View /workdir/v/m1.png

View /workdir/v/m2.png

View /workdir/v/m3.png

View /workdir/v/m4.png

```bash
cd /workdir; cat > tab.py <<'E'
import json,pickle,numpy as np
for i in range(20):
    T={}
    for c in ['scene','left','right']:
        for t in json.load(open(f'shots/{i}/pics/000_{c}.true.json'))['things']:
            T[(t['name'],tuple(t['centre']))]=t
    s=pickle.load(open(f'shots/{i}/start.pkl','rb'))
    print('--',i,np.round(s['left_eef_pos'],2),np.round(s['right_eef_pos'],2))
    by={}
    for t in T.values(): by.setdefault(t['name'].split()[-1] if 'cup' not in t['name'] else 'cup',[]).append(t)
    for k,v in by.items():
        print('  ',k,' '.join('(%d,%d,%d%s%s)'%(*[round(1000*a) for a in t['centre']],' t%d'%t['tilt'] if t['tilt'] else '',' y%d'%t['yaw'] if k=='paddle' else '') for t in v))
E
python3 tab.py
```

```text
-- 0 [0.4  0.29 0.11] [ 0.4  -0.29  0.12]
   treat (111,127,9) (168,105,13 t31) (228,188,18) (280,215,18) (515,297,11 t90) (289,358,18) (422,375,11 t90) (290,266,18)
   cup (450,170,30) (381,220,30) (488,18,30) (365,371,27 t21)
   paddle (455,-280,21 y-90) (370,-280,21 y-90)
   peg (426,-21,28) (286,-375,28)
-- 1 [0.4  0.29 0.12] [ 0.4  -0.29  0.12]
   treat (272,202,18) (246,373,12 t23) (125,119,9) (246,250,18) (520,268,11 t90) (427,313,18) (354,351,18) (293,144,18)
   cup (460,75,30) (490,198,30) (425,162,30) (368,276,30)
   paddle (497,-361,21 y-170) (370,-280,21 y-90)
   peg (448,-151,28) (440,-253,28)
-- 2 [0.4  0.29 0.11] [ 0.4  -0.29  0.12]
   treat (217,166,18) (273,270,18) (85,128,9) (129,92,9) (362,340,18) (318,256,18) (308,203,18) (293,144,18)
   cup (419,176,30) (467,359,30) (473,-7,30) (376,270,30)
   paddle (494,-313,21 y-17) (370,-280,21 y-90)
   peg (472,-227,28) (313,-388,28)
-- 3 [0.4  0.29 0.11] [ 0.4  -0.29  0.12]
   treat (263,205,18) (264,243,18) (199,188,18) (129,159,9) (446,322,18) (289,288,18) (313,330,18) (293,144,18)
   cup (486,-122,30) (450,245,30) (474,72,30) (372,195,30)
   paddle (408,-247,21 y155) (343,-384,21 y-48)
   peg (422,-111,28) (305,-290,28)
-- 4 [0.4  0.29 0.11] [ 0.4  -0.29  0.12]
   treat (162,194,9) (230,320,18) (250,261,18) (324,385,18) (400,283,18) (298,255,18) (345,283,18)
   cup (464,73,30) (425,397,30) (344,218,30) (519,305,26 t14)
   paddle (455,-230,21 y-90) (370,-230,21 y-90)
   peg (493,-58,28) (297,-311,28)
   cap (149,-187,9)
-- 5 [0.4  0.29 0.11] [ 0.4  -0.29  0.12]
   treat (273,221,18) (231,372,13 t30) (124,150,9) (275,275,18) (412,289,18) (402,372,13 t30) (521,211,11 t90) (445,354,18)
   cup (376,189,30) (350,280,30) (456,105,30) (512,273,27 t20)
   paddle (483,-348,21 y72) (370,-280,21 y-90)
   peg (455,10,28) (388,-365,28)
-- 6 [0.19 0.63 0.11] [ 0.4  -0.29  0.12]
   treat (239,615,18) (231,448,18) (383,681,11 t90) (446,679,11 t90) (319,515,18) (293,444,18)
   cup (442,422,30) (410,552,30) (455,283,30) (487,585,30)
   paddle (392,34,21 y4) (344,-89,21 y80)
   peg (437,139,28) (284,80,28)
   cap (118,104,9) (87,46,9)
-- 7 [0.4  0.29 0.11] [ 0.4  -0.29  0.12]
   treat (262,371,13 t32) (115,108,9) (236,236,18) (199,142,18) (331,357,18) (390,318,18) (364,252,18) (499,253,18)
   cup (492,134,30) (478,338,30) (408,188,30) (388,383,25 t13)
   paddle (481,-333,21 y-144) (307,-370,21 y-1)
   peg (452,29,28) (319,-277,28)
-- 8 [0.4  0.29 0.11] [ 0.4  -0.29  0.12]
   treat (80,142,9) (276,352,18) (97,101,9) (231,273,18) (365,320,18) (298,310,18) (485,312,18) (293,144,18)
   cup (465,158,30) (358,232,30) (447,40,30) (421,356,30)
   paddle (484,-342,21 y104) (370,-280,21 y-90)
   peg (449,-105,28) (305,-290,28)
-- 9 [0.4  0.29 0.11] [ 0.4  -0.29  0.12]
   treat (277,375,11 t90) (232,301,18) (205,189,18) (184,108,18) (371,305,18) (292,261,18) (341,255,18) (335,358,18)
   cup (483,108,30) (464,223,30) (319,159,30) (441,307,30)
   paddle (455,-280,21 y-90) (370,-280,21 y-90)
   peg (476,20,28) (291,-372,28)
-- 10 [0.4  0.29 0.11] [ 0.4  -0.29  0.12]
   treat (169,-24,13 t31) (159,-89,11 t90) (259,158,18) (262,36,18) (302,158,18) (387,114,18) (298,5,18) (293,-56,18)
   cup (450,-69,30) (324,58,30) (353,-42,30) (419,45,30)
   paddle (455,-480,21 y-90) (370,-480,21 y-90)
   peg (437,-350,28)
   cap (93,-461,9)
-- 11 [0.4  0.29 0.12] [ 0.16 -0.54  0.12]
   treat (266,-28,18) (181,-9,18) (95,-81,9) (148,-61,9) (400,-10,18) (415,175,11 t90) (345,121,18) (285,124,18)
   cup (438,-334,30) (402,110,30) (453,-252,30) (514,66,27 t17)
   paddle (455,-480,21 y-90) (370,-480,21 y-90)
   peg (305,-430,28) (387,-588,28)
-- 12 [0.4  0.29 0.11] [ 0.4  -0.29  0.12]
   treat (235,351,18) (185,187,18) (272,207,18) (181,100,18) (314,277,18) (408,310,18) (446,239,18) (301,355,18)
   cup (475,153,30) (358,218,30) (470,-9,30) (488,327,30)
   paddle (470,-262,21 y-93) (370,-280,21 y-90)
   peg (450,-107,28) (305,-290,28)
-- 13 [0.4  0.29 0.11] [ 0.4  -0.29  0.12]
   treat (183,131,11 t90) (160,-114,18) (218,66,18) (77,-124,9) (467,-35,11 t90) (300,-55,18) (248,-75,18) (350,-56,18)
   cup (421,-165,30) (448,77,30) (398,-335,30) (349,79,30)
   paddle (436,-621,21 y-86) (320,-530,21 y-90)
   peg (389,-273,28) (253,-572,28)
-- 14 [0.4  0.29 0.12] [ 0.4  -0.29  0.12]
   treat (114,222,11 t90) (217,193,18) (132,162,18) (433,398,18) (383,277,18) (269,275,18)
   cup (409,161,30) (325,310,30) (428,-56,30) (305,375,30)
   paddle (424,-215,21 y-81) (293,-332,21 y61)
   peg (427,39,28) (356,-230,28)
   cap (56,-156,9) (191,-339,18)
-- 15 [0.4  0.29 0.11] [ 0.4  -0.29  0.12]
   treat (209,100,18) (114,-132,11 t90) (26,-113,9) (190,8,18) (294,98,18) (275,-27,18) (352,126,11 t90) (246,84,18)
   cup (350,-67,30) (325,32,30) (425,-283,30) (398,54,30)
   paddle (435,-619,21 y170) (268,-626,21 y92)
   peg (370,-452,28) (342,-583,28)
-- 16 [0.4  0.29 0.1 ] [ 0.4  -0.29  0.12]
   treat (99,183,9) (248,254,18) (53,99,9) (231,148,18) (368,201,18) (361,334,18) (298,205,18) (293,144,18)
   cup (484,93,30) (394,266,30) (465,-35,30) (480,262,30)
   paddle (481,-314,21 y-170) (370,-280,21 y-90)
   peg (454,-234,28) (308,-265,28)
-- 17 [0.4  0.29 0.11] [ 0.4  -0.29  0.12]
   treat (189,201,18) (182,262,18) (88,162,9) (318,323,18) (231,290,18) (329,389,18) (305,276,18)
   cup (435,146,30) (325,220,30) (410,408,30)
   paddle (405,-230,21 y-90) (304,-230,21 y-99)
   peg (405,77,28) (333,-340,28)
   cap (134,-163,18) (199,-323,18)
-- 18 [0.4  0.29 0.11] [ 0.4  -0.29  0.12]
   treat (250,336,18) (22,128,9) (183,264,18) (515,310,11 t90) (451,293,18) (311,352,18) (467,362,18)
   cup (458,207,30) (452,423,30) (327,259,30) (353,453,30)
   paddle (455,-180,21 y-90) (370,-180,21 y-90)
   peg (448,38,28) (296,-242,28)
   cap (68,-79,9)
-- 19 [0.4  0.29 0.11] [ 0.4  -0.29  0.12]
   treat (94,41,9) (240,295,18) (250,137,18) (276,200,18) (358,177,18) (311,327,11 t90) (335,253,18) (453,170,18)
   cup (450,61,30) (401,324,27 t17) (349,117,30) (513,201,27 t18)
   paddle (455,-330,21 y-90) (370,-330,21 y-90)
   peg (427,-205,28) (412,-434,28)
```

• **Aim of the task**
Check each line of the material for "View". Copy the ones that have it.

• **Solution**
View /workdir/v/m1.png
View /workdir/v/m2.png
View /workdir/v/m3.png
View /workdir/v/m4.png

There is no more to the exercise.